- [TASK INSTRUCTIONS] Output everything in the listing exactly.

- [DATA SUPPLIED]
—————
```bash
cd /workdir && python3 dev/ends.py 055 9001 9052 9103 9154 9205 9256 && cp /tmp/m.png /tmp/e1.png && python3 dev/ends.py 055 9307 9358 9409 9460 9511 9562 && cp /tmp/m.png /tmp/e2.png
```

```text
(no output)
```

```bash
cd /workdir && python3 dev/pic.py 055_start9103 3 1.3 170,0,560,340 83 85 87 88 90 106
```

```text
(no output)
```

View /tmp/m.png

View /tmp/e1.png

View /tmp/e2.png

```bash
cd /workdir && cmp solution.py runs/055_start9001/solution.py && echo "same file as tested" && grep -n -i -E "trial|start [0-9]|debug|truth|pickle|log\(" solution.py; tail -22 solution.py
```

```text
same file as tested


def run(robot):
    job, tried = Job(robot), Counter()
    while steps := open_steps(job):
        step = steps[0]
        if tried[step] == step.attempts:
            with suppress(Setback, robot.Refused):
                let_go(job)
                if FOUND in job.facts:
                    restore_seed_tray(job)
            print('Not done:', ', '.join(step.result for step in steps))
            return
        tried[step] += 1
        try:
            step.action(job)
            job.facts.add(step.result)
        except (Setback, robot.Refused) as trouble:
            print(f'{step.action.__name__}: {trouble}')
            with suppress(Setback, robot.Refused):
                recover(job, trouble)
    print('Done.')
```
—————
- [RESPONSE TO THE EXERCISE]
```bash
cd /workdir && python3 dev/ends.py 055 9001 9052 9103 9154 9205 9256 && cp /tmp/m.png /tmp/e1.png && python3 dev/ends.py 055 9307 9358 9409 9460 9511 9562 && cp /tmp/m.png /tmp/e2.png
```

```text
(no output)
```

```bash
cd /workdir && python3 dev/pic.py 055_start9103 3 1.3 170,0,560,340 83 85 87 88 90 106
```

```text
(no output)
```

View /tmp/m.png

View /tmp/e1.png

View /tmp/e2.png

```bash
cd /workdir && cmp solution.py runs/055_start9001/solution.py && echo "same file as tested" && grep -n -i -E "trial|start [0-9]|debug|truth|pickle|log\(" solution.py; tail -22 solution.py
```

```text
same file as tested


def run(robot):
    job, tried = Job(robot), Counter()
    while steps := open_steps(job):
        step = steps[0]
        if tried[step] == step.attempts:
            with suppress(Setback, robot.Refused):
                let_go(job)
                if FOUND in job.facts:
                    restore_seed_tray(job)
            print('Not done:', ', '.join(step.result for step in steps))
            return
        tried[step] += 1
        try:
            step.action(job)
            job.facts.add(step.result)
        except (Setback, robot.Refused) as trouble:
            print(f'{step.action.__name__}: {trouble}')
            with suppress(Setback, robot.Refused):
                recover(job, trouble)
    print('Done.')
```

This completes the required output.